Abstract

Abstract Stormwater management was originally intended for flood control and minimal water quality improvement. The systems utilized for on-site treatment, most often stormwater ponds, are now a critical best management practice (BMP) tool for preventing nutrient runoff from urban regions discharging into natural water bodies causing eutrophication. This chapter begins with discussing limitations of traditional stormwater ponds followed by a brief introduction of the FTW as an innovative and additive BMP to avoid copper-based algaecide use and improve the pond nutrient removal. This is supported with a field-scale study in terms of hydrologic record, water quality levels, and sediment nutrient contents. This chapter continues with the development of a system dynamics model associated with FTWs in a stormwater wet pond to entail the coupling, feedback, and cycling embedded in these hydrobiogeochemical processes within.

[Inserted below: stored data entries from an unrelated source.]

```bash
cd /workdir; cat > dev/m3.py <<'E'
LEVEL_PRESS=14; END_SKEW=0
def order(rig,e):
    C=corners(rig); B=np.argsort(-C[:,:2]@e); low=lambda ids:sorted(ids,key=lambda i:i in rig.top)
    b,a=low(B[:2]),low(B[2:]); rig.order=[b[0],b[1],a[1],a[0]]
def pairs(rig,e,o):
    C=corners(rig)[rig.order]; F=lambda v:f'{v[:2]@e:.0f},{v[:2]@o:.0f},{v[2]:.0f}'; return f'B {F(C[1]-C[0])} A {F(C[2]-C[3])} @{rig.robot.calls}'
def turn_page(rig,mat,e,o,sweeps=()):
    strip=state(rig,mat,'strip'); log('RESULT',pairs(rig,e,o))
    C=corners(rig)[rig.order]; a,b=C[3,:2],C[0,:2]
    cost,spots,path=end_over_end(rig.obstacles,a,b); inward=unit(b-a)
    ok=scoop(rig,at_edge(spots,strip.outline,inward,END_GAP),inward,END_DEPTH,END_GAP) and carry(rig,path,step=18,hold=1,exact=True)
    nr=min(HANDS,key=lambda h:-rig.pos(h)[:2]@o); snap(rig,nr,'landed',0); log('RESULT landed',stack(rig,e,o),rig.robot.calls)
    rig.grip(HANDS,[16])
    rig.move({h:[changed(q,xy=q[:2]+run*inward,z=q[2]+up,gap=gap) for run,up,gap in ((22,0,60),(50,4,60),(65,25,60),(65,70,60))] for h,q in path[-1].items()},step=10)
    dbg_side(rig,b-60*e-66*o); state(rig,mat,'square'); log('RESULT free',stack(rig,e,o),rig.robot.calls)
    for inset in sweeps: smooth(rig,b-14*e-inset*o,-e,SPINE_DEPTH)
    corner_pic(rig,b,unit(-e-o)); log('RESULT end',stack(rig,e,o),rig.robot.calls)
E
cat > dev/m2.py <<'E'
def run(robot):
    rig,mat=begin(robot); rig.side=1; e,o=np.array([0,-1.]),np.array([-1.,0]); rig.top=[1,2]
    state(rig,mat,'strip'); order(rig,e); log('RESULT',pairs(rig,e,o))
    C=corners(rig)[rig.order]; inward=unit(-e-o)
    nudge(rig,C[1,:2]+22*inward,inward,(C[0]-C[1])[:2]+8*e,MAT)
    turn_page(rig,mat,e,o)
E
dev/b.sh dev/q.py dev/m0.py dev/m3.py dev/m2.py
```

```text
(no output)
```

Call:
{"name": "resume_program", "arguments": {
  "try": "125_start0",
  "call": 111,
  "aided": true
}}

This study eventually leads to a deepened understanding of the nitrogen cycle and ecological phenomena in relation to floating islands for nitrogen removal under current management techniques, which apply copper-based herbicides to control algae blooms resulting from available nutrients. The model was designed to be structurally dynamic to evaluate ecosystem dynamics that compound the biochemical removal mechanisms that may result in the altered nitrogen removal capacity due to copper impact. Simulations were conducted with corresponding scenarios associated with potential use of algaecides for algal bloom control in those stormwater wet ponds.